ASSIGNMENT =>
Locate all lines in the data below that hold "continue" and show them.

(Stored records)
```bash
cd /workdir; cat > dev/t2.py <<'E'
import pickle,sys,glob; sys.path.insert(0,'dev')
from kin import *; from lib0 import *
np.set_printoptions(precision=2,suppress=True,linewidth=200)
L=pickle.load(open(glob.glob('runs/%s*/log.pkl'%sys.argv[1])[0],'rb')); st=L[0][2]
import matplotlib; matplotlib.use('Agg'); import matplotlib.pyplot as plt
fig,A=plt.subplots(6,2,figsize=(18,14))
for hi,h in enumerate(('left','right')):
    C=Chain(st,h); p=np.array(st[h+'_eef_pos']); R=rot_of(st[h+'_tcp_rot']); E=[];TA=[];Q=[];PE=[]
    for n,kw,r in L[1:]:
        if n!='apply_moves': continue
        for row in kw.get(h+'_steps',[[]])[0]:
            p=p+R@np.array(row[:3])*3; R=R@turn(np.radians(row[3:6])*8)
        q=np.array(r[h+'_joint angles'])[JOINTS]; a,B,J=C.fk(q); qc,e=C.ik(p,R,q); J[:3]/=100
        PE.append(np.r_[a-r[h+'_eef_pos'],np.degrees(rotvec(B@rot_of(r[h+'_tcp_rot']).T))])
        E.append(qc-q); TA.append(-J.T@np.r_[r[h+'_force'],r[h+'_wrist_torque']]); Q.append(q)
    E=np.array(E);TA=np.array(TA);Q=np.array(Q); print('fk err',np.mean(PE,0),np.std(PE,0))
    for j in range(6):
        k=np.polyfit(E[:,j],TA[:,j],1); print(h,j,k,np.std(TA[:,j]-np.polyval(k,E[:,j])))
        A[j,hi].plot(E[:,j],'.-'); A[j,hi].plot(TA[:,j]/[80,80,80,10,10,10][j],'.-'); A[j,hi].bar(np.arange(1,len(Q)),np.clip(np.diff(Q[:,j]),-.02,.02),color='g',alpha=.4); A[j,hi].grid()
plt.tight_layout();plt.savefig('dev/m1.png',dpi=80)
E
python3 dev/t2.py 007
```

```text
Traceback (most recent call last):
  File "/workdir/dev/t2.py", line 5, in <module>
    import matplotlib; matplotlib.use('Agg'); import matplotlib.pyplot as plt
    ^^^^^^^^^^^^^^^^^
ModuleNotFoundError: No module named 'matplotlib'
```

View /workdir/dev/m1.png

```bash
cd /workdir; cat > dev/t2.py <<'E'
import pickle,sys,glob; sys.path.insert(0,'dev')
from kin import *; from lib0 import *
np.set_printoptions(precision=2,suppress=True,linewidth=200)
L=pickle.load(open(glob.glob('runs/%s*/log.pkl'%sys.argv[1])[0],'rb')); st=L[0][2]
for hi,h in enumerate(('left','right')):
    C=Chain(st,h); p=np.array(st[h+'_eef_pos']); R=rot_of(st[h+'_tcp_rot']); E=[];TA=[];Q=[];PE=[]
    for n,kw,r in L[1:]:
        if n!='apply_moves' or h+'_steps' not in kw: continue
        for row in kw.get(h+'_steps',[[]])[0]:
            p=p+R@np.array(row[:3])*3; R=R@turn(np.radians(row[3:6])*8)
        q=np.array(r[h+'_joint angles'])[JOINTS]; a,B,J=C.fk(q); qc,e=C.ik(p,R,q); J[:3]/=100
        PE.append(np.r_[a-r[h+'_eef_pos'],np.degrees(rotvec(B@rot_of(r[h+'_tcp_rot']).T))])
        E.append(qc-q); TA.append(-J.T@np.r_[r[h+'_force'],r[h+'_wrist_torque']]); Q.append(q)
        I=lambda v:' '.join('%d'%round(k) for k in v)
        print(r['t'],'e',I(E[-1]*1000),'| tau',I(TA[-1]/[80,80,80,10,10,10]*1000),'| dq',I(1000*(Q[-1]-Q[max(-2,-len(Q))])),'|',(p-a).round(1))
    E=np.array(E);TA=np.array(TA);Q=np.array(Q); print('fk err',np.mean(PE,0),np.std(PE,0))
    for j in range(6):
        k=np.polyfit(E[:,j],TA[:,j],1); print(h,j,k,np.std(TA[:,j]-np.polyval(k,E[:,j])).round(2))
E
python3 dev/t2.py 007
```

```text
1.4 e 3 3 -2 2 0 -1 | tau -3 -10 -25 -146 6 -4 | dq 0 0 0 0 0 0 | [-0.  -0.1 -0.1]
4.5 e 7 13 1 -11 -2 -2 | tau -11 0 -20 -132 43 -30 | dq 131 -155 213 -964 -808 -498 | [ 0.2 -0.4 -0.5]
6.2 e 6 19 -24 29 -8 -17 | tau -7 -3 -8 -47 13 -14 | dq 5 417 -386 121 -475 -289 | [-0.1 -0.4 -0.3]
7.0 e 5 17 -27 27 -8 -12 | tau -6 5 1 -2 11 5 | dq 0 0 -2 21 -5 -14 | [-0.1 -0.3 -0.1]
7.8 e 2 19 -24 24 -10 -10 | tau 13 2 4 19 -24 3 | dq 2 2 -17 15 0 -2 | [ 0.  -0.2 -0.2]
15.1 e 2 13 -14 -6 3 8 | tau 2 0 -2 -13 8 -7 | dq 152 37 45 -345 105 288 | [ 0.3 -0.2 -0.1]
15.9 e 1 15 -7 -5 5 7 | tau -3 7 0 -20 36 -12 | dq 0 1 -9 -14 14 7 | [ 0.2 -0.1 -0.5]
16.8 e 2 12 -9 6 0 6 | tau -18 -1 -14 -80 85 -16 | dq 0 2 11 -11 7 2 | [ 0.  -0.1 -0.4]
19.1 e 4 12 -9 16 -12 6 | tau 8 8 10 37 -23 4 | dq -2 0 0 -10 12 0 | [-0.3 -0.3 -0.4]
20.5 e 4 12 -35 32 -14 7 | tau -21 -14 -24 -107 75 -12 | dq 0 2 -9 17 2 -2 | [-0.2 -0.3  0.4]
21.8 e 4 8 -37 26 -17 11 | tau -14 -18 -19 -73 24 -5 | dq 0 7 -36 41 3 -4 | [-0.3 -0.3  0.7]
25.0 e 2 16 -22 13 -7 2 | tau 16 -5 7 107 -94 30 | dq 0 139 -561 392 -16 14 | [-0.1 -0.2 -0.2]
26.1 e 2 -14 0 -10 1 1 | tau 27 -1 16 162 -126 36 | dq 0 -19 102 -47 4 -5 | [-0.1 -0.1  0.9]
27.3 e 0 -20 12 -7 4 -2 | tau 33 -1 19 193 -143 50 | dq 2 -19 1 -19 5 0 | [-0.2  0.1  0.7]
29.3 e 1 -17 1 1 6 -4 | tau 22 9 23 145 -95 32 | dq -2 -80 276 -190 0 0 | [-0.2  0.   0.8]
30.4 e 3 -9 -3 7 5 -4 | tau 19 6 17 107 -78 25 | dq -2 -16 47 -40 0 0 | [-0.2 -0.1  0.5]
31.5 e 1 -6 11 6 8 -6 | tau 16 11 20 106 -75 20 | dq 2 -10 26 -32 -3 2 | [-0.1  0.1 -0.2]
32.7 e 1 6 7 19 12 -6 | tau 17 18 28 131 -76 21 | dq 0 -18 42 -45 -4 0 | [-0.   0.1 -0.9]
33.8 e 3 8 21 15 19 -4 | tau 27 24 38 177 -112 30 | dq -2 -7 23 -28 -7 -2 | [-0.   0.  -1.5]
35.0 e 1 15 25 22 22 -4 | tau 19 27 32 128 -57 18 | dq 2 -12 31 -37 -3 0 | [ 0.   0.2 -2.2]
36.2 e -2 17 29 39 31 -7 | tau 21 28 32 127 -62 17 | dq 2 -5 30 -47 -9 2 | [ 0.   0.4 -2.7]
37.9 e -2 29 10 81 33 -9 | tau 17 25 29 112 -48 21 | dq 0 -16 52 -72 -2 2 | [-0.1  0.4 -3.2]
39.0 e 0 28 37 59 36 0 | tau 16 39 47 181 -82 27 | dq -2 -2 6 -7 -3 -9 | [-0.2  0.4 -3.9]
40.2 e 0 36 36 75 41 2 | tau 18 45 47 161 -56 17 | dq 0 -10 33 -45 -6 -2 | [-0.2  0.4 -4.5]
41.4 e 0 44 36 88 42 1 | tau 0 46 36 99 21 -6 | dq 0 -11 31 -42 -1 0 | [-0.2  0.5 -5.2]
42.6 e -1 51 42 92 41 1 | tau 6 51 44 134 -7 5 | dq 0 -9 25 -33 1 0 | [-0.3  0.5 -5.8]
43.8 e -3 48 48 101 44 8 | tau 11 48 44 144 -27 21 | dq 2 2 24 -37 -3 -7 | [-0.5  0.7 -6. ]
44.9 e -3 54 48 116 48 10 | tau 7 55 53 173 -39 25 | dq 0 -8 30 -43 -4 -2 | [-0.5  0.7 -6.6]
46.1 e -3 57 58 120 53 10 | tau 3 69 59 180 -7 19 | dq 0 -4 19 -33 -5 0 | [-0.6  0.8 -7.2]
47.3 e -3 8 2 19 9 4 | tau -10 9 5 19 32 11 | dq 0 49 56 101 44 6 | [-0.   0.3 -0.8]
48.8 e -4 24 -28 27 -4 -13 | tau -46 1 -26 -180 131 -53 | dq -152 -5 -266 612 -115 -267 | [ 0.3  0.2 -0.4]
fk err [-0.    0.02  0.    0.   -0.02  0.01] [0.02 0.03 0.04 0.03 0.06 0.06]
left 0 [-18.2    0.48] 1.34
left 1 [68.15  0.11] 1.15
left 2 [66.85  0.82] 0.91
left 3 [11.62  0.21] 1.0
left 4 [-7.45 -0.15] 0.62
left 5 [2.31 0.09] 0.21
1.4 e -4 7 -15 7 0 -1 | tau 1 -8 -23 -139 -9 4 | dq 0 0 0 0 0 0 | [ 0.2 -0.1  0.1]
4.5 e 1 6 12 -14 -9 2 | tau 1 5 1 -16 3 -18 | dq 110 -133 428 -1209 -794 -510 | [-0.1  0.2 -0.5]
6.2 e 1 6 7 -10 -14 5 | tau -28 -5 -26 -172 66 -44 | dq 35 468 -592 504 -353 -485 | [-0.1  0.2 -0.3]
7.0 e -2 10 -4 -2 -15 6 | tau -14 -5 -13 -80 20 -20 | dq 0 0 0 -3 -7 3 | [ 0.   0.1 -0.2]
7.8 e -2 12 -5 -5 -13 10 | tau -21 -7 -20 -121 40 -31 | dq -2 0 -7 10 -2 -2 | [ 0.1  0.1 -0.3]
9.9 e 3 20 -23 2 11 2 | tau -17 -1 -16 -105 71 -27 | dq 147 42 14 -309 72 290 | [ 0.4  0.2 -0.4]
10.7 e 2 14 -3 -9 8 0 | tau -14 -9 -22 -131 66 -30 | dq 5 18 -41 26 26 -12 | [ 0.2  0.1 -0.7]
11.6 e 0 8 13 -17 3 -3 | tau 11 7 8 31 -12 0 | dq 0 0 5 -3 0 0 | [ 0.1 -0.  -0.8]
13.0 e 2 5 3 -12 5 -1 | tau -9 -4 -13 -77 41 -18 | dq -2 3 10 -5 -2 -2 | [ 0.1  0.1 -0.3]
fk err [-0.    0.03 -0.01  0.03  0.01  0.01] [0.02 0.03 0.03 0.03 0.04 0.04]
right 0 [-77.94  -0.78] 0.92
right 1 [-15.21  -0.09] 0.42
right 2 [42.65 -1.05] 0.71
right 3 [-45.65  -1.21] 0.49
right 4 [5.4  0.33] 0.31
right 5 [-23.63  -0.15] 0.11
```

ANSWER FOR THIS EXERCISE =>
        if n!='apply_moves': continue
        if n!='apply_moves' or h+'_steps' not in kw: continue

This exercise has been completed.